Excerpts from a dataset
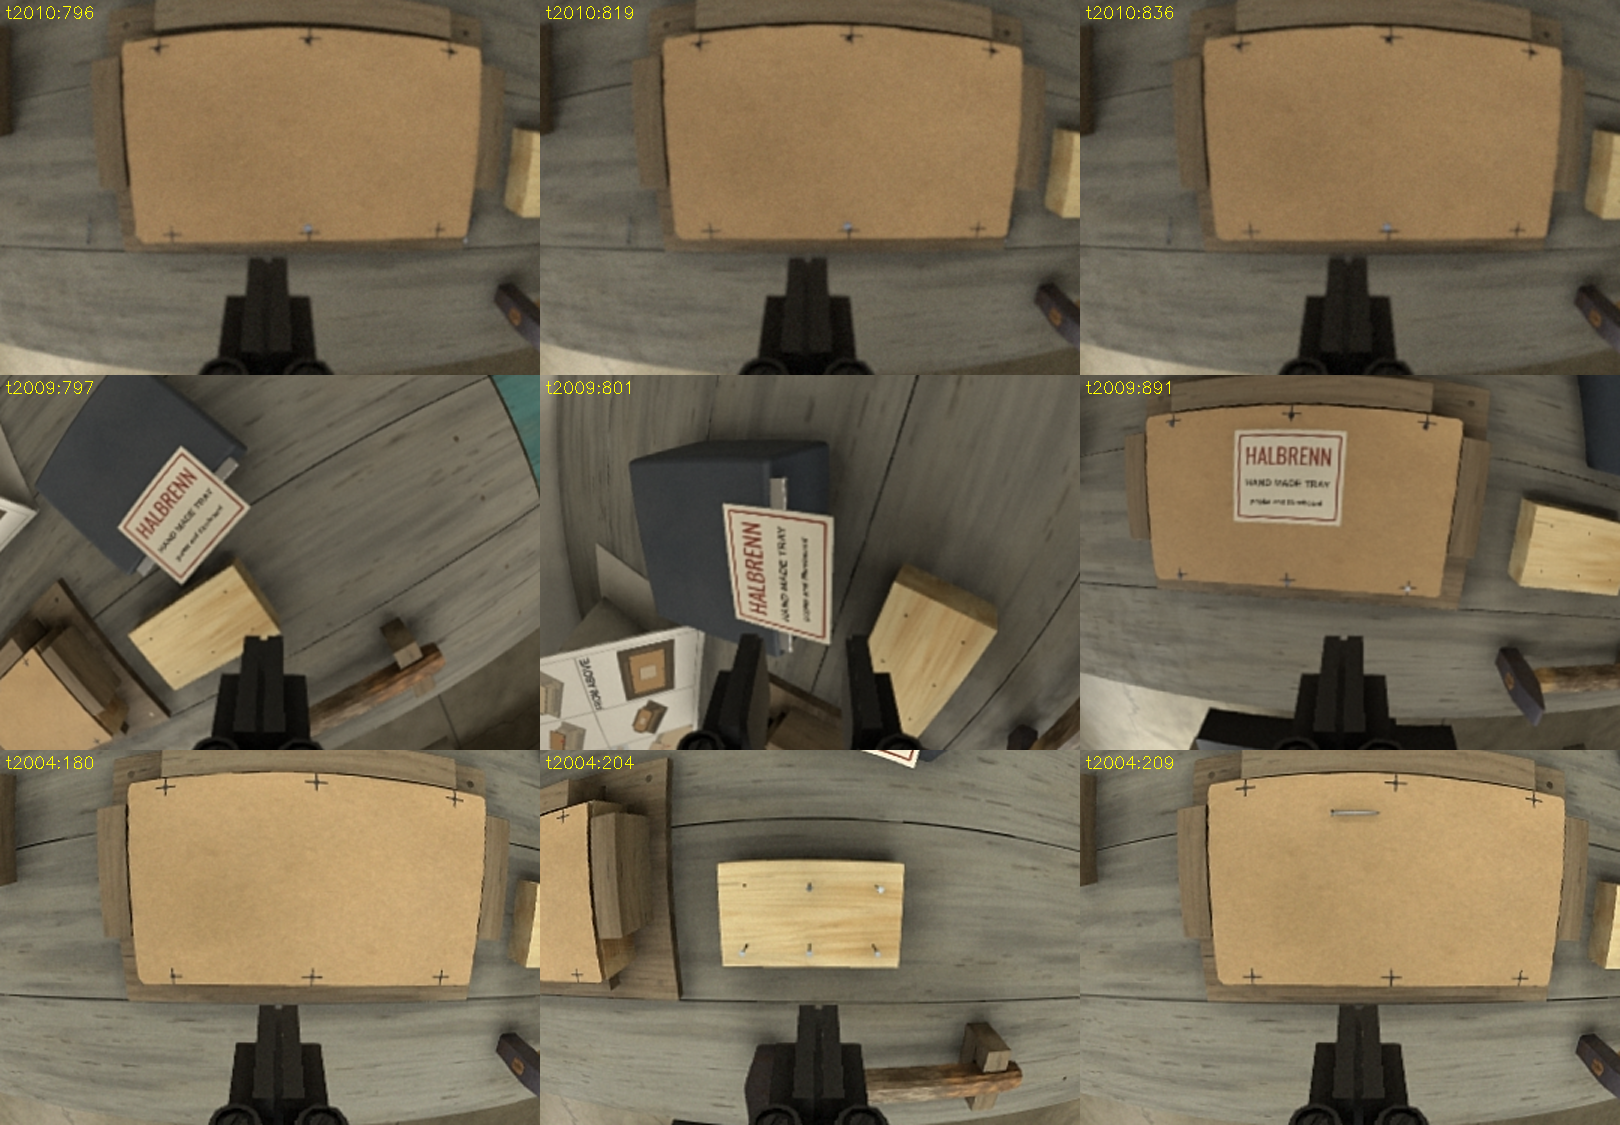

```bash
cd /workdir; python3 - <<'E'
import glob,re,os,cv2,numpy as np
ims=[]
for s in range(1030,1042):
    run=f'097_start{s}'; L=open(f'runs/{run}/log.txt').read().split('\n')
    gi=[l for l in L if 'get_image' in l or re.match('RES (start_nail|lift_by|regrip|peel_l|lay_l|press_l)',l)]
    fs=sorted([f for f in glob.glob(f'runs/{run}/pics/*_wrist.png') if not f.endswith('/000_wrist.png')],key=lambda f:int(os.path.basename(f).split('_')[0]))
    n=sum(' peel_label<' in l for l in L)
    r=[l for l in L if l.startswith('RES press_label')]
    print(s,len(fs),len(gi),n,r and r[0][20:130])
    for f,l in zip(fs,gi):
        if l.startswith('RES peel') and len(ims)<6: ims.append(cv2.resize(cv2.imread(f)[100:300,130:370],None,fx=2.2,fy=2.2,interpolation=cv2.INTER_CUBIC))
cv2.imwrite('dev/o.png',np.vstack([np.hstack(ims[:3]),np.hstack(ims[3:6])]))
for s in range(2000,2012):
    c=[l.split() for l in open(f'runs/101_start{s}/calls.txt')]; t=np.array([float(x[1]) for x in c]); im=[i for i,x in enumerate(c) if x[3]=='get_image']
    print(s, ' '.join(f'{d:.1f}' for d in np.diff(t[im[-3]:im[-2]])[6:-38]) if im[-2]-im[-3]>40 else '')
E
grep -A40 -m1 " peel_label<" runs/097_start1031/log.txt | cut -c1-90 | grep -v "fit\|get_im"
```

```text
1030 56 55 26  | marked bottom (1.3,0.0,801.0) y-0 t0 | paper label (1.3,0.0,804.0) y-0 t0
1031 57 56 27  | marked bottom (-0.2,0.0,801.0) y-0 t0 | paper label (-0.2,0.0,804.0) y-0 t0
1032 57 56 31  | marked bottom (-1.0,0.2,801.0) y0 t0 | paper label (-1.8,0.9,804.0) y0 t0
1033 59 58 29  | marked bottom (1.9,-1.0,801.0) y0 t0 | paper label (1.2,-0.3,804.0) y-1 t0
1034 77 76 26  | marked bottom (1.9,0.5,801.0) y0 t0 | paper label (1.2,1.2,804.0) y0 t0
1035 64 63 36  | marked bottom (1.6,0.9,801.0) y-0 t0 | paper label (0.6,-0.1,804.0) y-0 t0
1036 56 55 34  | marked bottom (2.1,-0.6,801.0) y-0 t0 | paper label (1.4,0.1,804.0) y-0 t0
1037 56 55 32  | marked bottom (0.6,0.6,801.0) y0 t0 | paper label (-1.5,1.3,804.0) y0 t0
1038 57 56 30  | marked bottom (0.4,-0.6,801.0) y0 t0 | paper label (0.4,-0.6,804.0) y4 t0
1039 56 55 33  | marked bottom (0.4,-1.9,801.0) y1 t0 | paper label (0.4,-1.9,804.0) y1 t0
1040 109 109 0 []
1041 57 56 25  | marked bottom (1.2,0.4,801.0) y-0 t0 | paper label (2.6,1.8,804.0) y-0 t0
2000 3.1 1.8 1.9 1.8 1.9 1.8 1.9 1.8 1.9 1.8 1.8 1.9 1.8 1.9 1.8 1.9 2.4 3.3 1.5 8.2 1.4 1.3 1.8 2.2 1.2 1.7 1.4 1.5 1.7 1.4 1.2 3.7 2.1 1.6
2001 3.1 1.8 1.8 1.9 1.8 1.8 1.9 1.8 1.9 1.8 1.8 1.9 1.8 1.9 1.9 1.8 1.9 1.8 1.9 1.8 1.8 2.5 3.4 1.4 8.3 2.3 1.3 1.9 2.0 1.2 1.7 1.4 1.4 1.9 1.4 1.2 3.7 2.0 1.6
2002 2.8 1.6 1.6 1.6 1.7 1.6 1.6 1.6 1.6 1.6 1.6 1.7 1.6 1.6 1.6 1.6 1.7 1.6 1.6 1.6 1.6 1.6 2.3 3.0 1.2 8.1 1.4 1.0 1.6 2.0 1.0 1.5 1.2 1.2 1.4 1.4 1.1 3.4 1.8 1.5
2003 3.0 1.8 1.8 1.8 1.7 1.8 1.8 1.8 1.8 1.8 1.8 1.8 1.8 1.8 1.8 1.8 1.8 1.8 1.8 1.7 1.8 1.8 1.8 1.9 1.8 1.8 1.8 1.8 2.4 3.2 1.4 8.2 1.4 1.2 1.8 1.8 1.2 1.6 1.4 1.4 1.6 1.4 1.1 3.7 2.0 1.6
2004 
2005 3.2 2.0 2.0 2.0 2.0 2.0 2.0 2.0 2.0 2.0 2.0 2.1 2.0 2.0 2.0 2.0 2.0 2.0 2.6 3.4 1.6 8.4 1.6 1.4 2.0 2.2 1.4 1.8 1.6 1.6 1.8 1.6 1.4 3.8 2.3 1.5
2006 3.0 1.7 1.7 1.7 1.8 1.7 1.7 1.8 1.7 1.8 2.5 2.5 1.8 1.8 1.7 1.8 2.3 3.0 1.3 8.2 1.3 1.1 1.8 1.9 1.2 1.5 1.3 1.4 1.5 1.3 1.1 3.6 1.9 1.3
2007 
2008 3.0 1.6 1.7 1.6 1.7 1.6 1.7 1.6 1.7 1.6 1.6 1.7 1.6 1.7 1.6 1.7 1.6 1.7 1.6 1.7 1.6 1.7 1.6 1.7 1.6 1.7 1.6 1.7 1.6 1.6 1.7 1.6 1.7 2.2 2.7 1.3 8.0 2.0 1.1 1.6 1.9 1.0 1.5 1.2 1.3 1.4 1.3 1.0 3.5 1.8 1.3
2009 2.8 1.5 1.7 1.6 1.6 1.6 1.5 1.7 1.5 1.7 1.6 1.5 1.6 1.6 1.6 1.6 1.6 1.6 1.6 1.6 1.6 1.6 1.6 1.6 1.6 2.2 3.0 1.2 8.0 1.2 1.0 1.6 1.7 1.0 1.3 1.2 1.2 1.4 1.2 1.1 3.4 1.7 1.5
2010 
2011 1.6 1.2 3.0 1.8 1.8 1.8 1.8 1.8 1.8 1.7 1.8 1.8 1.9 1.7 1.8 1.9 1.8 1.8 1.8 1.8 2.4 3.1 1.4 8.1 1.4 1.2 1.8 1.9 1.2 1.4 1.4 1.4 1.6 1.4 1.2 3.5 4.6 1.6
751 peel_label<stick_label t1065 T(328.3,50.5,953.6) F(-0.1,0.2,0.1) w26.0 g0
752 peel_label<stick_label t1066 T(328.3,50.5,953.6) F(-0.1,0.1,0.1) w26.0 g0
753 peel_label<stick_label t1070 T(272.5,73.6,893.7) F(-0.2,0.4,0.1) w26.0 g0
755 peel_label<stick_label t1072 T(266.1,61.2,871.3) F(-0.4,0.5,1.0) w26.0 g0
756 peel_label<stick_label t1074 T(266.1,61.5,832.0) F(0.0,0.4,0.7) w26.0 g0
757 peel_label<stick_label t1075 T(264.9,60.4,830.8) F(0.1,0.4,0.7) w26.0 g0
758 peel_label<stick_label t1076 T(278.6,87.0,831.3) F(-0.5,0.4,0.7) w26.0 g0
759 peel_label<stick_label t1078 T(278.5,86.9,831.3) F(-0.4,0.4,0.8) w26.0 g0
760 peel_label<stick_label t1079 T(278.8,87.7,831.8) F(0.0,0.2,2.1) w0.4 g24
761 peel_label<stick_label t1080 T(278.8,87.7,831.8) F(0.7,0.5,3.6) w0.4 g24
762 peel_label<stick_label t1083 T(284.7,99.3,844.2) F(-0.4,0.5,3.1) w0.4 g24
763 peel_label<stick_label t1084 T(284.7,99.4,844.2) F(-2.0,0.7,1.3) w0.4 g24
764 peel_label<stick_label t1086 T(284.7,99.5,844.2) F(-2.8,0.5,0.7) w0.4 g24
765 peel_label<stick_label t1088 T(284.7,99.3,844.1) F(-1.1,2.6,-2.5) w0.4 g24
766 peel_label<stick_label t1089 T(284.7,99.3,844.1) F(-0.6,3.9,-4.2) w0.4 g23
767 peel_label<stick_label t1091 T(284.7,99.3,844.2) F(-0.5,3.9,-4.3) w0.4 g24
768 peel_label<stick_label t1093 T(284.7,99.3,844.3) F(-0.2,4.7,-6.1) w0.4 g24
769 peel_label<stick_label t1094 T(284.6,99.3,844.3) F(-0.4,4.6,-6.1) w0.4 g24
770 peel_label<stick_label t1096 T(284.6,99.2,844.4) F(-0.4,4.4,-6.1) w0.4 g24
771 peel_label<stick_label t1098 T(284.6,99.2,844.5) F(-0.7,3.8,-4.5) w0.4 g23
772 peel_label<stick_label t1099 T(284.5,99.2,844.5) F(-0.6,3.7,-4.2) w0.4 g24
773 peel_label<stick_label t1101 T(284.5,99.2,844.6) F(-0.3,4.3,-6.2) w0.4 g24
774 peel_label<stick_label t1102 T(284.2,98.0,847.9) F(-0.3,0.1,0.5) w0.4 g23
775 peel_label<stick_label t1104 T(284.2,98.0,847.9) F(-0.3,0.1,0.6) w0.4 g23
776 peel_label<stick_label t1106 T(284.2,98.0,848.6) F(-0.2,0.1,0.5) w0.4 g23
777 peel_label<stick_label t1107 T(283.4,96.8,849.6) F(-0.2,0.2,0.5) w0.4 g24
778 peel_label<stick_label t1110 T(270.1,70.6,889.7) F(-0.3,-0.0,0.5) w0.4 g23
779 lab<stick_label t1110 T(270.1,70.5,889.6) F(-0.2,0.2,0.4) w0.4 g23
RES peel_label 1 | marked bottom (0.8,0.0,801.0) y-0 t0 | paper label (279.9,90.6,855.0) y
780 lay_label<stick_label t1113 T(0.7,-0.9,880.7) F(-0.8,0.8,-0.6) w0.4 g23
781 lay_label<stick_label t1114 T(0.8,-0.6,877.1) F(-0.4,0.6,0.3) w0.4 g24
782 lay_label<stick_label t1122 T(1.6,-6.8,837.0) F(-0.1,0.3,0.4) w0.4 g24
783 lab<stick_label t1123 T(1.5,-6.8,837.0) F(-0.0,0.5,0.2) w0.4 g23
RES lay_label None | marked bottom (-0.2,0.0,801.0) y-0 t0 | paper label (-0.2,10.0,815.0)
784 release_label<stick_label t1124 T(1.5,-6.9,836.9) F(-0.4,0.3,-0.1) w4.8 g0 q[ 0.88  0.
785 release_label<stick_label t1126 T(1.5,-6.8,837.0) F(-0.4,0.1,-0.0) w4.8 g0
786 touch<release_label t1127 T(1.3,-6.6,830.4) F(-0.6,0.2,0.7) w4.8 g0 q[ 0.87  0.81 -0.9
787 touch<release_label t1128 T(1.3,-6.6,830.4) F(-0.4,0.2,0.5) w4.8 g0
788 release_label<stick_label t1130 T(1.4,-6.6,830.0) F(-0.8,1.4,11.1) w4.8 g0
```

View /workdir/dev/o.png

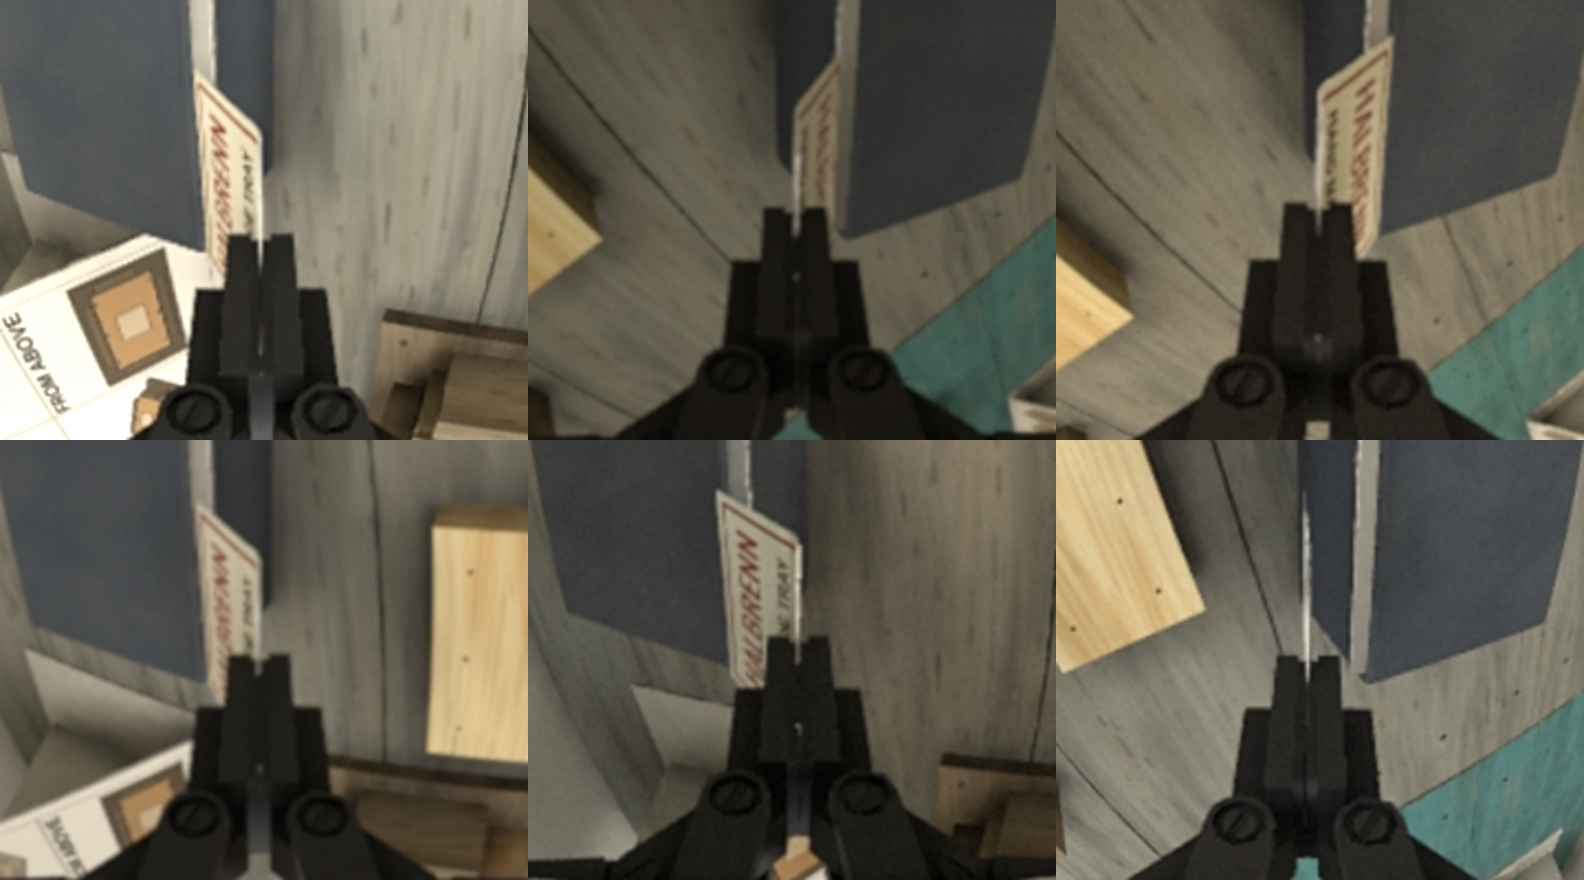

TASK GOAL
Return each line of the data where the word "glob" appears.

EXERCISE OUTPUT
import glob,re,os,cv2,numpy as np
    fs=sorted([f for f in glob.glob(f'runs/{run}/pics/*_wrist.png') if not f.endswith('/000_wrist.png')],key=lambda f:int(os.path.basename(f).split('_')[0]))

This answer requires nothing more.